Dupe Olusola, the Managing Director/CEO of Transcorp Hotels Plc, reflects on her remarkable journey from navigating the depths of a global pandemic to achieving unprecedented success in the hospitality industry.

Appointed in March 2020, amidst the onset of the COVID-19 pandemic, Olusola found herself at the helm of a company grappling with the severe economic fallout and operational challenges inflicted by the crisis.

Faced with a drop in occupancy rates from 70% to a mere 5%, Olusola and her team were confronted with the daunting task of steering Transcorp Hotels through uncharted waters.

Undeterred by the adversity, they embarked on a journey of transformation, leveraging creativity and resilience to navigate the turbulent landscape.

Implementing innovative strategies such as introducing drive-through cinemas, setting up on-site COVID-19 testing facilities, and enhancing take-away services, Transcorp Hotels adapted to meet the evolving needs of its guests and ensure continuity amidst the crisis.

Embracing disruption as a catalyst for growth, Olusola fostered a culture of collaboration and teamwork, rallying her colleagues to overcome obstacles and embrace change.

Through unwavering determination and a commitment to excellence, Transcorp Hotels emerged from the pandemic stronger than ever, breaking profit and revenue records year after year.

“It’s indeed been a great opportunity to learn and relearn, to lead and to grow.

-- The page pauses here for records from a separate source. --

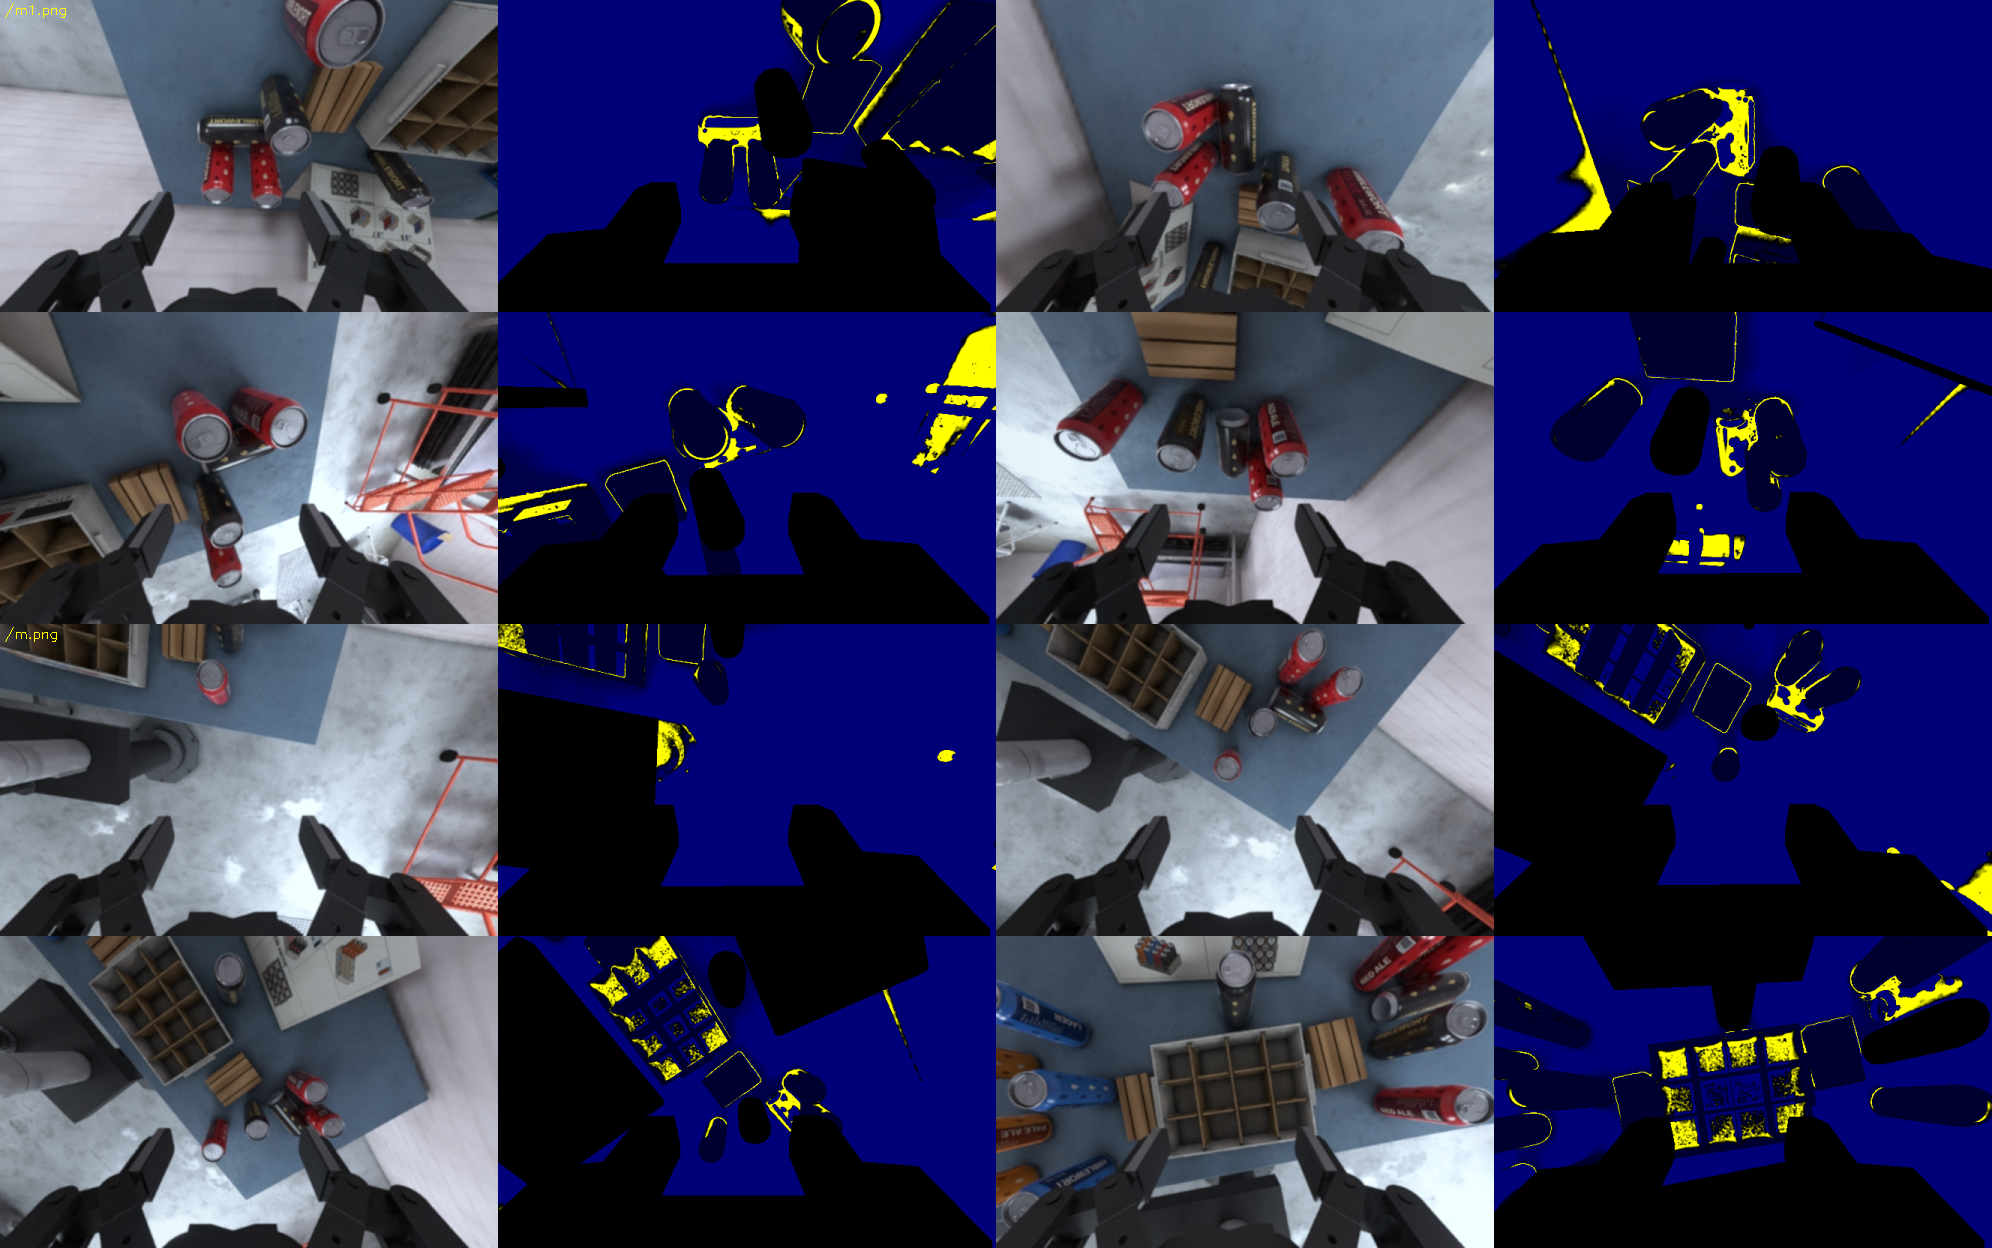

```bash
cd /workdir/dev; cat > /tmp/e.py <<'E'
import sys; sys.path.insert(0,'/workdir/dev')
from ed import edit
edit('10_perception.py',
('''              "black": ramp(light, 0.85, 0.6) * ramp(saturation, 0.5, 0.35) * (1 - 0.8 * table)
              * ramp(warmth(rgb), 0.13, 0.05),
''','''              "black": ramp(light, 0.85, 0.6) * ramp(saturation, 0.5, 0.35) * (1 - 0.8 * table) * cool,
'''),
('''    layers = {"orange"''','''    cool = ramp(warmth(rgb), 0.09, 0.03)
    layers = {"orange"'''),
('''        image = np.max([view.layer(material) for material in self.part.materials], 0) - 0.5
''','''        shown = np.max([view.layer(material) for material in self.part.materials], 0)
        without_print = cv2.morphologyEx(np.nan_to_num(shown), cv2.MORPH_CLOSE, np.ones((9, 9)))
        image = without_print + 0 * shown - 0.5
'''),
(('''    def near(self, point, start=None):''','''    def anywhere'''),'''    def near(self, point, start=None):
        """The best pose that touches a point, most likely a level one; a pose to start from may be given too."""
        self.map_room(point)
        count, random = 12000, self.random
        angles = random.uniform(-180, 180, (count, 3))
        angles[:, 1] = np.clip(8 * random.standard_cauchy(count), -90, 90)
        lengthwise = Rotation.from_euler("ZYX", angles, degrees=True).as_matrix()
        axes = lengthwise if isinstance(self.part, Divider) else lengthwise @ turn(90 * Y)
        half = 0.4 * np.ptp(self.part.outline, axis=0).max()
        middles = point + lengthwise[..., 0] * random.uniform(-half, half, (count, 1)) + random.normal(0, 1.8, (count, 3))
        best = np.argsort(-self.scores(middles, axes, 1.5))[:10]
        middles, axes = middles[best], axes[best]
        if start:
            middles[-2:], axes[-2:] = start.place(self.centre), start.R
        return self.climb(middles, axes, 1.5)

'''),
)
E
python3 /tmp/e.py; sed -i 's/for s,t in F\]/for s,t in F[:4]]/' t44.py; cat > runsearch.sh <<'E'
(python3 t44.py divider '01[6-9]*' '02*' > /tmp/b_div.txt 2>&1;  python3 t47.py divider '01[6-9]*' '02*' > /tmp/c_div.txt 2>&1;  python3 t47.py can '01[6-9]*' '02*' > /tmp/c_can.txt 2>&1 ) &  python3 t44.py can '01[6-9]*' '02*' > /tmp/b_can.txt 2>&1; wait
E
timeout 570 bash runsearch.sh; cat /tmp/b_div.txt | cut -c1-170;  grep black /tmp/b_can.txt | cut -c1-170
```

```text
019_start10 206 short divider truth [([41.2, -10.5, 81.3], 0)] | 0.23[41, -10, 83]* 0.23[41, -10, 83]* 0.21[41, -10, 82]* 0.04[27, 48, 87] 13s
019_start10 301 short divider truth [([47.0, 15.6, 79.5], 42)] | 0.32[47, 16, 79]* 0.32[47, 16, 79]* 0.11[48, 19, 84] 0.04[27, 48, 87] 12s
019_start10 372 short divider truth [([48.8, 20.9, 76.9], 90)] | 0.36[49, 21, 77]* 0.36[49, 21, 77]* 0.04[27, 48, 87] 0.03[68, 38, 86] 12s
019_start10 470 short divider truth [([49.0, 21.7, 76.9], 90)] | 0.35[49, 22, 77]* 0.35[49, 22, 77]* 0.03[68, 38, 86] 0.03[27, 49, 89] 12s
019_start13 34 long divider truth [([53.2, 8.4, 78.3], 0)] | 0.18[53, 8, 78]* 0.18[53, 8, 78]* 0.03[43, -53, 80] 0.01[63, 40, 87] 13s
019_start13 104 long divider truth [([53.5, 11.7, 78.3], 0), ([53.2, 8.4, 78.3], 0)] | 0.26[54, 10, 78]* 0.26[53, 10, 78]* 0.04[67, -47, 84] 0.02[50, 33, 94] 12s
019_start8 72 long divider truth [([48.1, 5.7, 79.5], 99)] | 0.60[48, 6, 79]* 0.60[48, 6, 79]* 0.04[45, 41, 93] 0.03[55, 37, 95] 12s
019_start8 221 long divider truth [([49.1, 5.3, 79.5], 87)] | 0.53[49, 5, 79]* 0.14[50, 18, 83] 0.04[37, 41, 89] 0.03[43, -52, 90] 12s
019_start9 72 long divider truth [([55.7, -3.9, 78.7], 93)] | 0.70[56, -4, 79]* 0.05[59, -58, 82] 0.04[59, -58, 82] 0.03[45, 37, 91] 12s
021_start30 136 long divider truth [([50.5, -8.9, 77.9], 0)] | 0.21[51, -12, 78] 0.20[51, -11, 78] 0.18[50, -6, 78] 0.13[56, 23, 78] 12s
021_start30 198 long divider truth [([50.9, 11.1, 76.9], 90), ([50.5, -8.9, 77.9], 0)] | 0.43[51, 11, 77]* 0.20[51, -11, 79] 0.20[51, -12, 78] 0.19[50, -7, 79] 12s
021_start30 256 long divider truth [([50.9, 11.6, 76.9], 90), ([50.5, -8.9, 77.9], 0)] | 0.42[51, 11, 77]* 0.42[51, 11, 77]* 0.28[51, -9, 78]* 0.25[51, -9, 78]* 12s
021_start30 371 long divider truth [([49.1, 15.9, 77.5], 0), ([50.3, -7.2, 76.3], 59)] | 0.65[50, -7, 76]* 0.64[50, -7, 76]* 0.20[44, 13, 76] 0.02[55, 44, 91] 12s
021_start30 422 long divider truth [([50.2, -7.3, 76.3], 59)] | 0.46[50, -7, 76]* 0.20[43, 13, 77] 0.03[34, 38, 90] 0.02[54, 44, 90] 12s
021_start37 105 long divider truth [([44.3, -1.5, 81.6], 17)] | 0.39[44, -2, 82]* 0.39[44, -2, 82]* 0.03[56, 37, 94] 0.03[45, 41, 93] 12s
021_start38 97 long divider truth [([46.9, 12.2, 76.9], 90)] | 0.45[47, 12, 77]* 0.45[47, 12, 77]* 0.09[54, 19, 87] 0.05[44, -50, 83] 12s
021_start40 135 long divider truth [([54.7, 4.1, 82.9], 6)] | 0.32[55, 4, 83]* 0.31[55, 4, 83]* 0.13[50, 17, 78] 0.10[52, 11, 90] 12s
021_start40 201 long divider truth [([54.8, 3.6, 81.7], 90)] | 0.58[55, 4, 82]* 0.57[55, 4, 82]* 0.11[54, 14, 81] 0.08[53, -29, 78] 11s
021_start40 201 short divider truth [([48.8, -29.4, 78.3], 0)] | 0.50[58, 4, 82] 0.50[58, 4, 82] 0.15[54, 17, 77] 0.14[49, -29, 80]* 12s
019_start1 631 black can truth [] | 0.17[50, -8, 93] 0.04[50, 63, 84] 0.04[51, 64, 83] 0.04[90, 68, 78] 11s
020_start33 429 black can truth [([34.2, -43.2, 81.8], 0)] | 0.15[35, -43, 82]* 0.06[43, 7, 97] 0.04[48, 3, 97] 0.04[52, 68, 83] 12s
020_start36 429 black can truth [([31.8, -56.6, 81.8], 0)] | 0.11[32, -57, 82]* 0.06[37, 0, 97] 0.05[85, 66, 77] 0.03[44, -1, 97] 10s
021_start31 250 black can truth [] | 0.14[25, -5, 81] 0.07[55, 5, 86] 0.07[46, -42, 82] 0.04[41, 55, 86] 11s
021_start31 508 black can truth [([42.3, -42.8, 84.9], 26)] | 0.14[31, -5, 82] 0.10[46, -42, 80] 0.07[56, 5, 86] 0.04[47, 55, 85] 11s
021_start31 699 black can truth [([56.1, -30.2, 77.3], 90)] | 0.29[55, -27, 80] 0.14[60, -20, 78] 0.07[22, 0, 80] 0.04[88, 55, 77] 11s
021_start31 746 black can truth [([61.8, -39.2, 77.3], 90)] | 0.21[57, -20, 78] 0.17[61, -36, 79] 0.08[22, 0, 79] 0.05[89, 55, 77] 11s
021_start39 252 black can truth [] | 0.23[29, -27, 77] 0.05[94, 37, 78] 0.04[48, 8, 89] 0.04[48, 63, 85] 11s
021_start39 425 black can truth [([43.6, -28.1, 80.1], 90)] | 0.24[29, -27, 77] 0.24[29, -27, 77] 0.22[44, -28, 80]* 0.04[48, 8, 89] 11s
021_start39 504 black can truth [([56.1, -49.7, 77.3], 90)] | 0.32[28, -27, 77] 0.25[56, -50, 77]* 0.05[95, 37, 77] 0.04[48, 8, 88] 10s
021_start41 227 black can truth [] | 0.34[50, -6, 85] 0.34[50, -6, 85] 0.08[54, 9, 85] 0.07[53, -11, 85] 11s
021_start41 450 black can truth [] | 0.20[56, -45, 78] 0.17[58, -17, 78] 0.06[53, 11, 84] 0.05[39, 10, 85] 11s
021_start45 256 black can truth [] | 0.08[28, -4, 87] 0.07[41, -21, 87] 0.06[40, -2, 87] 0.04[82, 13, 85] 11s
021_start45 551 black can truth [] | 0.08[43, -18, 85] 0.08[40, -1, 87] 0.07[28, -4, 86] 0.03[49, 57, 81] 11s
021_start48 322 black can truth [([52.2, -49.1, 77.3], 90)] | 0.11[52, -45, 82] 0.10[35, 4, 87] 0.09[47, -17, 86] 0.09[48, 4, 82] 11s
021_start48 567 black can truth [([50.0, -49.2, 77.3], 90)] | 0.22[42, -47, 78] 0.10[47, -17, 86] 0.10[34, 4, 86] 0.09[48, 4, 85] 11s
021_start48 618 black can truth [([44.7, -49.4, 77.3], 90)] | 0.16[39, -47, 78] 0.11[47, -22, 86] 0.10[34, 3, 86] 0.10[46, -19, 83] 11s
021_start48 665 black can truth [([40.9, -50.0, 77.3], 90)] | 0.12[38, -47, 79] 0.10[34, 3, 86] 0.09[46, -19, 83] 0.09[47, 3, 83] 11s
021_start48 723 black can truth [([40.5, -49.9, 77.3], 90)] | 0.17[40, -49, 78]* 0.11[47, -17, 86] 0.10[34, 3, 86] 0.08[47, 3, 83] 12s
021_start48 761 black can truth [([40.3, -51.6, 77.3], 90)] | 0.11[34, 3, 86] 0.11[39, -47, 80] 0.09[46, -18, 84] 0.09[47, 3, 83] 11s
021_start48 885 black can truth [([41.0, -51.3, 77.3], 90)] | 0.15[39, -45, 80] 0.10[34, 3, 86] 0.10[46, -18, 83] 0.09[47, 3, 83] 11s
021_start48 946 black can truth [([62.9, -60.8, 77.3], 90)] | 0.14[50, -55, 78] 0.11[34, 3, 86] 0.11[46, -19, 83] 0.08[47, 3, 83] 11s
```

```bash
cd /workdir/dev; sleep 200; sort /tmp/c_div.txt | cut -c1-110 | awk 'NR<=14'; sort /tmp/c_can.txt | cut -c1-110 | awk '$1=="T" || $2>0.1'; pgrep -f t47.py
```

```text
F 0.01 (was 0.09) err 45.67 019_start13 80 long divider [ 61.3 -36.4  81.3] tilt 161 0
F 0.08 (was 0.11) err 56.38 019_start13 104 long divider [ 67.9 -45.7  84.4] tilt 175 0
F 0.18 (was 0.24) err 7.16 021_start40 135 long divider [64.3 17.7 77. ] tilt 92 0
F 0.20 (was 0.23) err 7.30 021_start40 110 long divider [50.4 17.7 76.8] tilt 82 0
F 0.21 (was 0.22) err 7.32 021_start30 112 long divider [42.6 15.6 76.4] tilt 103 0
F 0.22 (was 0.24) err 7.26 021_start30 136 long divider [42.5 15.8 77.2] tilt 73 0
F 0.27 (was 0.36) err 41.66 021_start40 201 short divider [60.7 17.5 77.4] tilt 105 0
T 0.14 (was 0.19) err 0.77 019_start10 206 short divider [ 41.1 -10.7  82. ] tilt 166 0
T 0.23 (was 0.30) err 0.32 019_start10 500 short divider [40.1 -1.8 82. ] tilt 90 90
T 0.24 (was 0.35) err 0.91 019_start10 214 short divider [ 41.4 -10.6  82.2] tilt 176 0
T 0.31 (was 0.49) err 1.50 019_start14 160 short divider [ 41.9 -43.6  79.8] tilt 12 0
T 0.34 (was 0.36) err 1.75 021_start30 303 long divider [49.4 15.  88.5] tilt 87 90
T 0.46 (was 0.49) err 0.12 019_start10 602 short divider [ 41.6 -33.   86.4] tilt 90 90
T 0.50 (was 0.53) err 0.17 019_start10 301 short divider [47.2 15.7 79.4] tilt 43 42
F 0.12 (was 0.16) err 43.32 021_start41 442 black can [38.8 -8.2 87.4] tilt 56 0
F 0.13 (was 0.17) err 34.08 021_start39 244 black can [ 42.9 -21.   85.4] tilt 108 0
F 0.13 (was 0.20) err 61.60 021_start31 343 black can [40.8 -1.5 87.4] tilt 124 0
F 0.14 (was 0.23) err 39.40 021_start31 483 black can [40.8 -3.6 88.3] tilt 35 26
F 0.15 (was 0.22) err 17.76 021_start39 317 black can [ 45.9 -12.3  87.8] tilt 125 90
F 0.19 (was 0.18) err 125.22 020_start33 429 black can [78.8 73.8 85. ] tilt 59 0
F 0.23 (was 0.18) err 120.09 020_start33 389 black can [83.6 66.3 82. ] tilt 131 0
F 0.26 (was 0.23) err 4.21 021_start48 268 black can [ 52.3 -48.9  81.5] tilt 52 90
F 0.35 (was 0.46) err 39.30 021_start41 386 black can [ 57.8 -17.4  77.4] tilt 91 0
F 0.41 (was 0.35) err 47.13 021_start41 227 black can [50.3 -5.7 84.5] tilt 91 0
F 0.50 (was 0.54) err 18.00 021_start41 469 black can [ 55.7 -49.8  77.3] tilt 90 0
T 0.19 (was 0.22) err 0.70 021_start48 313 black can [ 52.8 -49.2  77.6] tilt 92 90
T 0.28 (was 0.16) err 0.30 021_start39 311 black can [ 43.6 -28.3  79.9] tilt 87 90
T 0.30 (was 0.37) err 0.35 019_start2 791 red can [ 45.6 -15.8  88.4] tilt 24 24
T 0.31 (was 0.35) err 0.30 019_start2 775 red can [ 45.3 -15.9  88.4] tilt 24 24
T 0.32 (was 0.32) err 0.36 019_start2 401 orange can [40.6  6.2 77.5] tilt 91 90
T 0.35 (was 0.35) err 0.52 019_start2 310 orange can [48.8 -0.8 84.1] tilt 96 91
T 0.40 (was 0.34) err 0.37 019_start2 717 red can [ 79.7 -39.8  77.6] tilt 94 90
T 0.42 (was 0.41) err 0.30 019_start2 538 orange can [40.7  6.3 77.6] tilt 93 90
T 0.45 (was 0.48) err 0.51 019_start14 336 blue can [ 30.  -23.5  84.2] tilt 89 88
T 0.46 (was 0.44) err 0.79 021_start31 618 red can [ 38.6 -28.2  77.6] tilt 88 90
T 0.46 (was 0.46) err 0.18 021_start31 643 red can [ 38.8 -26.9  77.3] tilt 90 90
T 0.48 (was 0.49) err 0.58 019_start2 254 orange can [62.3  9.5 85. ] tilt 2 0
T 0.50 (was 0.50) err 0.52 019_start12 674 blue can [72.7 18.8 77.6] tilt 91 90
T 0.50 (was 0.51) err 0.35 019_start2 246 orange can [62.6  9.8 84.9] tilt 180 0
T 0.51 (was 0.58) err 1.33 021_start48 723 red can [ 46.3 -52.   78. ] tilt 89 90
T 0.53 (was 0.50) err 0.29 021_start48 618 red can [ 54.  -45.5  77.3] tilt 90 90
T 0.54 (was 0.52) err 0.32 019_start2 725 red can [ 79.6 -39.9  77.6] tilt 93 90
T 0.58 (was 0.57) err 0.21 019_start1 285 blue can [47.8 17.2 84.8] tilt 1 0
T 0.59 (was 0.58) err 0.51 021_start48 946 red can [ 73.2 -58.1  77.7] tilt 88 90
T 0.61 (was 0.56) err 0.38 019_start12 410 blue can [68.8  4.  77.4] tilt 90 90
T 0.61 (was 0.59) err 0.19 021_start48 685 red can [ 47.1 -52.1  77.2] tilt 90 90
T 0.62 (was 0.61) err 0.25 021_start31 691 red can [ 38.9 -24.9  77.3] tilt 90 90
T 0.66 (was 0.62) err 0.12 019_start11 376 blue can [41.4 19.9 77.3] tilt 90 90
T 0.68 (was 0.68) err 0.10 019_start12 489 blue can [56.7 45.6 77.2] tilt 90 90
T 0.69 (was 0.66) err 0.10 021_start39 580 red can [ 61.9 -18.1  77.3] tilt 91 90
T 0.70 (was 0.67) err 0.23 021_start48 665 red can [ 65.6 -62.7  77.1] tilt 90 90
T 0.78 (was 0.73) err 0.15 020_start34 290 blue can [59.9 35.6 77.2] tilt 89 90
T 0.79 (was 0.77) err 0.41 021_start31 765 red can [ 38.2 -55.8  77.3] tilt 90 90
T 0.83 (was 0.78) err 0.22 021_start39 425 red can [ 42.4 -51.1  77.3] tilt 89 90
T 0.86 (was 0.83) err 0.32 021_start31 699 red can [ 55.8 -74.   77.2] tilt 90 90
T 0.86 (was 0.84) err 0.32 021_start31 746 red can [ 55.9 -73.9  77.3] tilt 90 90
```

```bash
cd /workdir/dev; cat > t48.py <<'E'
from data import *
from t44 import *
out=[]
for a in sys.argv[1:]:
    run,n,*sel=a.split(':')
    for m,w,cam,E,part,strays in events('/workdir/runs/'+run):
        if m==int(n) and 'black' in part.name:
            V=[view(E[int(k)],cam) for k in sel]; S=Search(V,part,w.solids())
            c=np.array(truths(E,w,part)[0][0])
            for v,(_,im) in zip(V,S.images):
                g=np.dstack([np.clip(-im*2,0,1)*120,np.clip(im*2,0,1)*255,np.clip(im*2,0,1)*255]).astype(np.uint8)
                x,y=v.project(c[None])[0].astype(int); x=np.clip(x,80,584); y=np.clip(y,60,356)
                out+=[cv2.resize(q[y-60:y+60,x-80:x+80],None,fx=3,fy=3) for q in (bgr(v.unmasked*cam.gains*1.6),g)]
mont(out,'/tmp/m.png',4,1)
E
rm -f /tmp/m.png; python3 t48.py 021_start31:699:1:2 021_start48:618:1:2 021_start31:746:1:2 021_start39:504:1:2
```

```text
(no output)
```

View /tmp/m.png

When you see success stories, remember it’s a journey with twists, turns, ups and downs but in the end, it will all be okay”, she said.

Olusola’s leadership exemplifies the power of adaptability and perseverance, inspiring her team to transcend limitations and chart a course towards unprecedented success.

As Transcorp Hotels continues to flourish under her stewardship, Olusola remains steadfast in her dedication to driving innovation, fostering growth, and breaking barriers in the hospitality industry.